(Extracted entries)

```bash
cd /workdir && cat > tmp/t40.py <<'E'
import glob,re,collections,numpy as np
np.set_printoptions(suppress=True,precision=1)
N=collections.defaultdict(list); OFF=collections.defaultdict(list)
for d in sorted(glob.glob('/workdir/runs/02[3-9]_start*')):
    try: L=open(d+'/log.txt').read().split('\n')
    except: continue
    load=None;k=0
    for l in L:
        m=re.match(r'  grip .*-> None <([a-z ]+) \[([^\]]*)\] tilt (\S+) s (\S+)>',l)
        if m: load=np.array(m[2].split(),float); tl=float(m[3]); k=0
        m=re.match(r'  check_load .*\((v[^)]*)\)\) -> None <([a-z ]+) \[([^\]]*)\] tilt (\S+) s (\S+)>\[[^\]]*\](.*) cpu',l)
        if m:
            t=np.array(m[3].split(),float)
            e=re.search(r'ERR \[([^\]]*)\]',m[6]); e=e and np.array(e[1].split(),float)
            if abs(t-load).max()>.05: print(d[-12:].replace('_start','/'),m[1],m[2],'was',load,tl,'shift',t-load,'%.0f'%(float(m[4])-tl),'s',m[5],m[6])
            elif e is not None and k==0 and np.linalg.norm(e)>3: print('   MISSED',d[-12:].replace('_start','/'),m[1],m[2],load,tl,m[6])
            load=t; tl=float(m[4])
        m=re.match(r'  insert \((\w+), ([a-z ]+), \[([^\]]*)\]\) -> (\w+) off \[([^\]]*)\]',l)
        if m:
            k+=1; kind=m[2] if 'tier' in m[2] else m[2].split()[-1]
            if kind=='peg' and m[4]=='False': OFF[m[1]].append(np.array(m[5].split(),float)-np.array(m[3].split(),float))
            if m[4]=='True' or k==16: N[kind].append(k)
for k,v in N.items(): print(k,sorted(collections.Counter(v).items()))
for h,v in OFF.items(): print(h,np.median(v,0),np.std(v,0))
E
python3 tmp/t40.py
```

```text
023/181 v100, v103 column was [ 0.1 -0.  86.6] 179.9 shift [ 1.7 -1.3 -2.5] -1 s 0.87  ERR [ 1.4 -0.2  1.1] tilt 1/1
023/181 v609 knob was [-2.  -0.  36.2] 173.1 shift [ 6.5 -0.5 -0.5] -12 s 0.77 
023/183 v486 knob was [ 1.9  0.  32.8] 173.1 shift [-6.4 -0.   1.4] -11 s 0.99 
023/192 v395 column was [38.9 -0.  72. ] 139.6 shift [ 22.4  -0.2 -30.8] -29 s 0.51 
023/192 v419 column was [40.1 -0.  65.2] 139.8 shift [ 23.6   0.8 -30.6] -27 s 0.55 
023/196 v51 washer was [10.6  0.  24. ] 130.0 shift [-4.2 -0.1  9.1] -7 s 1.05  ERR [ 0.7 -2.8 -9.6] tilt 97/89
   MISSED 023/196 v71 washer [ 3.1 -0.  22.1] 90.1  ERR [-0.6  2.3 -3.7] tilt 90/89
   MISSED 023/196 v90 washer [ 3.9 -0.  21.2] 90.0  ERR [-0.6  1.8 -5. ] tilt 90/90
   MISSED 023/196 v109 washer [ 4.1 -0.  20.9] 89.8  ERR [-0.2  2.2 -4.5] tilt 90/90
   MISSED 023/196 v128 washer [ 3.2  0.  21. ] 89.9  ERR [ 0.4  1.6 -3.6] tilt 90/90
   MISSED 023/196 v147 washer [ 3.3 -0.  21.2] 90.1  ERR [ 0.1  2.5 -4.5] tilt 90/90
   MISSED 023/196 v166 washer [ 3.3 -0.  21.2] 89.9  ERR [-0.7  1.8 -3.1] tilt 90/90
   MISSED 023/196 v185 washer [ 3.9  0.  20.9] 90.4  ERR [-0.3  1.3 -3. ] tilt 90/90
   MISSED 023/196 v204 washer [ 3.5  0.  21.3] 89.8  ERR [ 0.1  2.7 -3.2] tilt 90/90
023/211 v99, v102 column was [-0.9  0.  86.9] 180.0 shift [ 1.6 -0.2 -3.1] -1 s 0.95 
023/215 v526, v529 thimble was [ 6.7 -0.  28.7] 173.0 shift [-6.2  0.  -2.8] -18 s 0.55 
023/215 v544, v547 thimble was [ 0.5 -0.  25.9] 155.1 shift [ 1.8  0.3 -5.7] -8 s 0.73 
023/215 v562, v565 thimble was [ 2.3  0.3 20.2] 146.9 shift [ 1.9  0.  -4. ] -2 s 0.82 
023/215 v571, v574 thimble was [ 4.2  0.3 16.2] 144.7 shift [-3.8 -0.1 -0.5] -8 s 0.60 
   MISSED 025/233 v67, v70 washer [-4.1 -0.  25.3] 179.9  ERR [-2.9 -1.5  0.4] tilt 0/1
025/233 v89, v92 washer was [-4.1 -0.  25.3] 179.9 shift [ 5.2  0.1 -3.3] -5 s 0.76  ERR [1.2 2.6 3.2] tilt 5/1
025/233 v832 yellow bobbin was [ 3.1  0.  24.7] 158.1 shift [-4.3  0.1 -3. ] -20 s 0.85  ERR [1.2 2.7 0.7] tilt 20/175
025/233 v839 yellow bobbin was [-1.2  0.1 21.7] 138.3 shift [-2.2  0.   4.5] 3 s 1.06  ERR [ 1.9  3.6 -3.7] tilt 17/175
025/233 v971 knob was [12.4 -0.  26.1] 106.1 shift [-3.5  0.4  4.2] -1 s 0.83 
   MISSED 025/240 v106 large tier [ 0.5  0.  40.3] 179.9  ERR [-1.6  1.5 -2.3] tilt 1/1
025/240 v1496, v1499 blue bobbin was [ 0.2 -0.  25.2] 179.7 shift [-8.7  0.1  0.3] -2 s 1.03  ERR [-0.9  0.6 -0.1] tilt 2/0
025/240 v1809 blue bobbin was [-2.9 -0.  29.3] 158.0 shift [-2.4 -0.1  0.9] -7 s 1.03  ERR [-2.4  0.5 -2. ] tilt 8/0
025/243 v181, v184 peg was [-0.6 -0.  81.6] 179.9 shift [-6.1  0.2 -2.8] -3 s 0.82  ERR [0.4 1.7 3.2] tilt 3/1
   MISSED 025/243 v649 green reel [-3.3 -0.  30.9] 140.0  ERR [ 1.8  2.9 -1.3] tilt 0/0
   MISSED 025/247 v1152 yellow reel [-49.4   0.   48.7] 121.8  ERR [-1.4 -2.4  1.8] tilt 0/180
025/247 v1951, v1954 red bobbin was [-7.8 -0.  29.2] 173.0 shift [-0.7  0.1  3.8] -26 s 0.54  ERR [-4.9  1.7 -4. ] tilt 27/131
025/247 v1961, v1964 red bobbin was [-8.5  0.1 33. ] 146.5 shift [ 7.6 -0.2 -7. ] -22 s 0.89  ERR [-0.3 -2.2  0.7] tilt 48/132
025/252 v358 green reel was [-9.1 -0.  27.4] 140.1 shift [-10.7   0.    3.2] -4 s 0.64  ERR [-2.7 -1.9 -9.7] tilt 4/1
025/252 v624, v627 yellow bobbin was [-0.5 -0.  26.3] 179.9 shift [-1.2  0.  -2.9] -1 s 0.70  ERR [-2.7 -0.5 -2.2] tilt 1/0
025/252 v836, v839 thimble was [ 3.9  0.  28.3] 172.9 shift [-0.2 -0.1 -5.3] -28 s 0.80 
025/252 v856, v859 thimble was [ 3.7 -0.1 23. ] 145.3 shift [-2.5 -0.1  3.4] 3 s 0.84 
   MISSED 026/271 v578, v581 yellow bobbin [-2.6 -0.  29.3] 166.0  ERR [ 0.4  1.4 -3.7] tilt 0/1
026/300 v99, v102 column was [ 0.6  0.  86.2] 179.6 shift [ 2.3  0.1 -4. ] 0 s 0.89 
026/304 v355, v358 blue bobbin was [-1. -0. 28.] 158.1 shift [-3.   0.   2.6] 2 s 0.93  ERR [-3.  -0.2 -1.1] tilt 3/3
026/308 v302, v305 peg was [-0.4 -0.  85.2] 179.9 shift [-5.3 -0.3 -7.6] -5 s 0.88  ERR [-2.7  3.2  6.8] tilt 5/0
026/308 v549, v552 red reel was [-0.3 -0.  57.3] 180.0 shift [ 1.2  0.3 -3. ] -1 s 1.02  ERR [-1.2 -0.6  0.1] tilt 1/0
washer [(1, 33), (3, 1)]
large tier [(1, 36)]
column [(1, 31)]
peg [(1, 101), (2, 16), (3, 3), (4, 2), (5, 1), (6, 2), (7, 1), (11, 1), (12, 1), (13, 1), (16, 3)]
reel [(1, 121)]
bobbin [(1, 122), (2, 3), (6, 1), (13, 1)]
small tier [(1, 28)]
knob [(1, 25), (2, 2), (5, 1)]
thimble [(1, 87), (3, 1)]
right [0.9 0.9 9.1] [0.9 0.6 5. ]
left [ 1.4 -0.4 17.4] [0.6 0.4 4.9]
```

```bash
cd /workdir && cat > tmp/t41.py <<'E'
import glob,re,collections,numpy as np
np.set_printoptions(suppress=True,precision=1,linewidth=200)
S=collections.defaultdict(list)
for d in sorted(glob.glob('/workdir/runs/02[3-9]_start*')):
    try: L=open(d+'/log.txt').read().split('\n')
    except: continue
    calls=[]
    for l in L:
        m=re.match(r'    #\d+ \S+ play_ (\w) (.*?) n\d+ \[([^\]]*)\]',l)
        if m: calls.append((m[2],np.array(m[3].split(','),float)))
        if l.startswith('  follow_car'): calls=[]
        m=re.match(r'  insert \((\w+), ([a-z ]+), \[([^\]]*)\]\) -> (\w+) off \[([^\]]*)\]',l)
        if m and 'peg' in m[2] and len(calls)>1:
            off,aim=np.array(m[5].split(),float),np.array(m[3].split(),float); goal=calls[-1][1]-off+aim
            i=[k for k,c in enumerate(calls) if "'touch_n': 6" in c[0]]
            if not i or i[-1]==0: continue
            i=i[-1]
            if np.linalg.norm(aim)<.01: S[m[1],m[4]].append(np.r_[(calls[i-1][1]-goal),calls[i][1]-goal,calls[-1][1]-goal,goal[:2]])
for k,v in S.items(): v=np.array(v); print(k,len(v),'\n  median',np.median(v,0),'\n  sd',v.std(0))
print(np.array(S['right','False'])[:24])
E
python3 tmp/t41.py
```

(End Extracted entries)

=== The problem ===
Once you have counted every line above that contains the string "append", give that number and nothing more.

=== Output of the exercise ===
4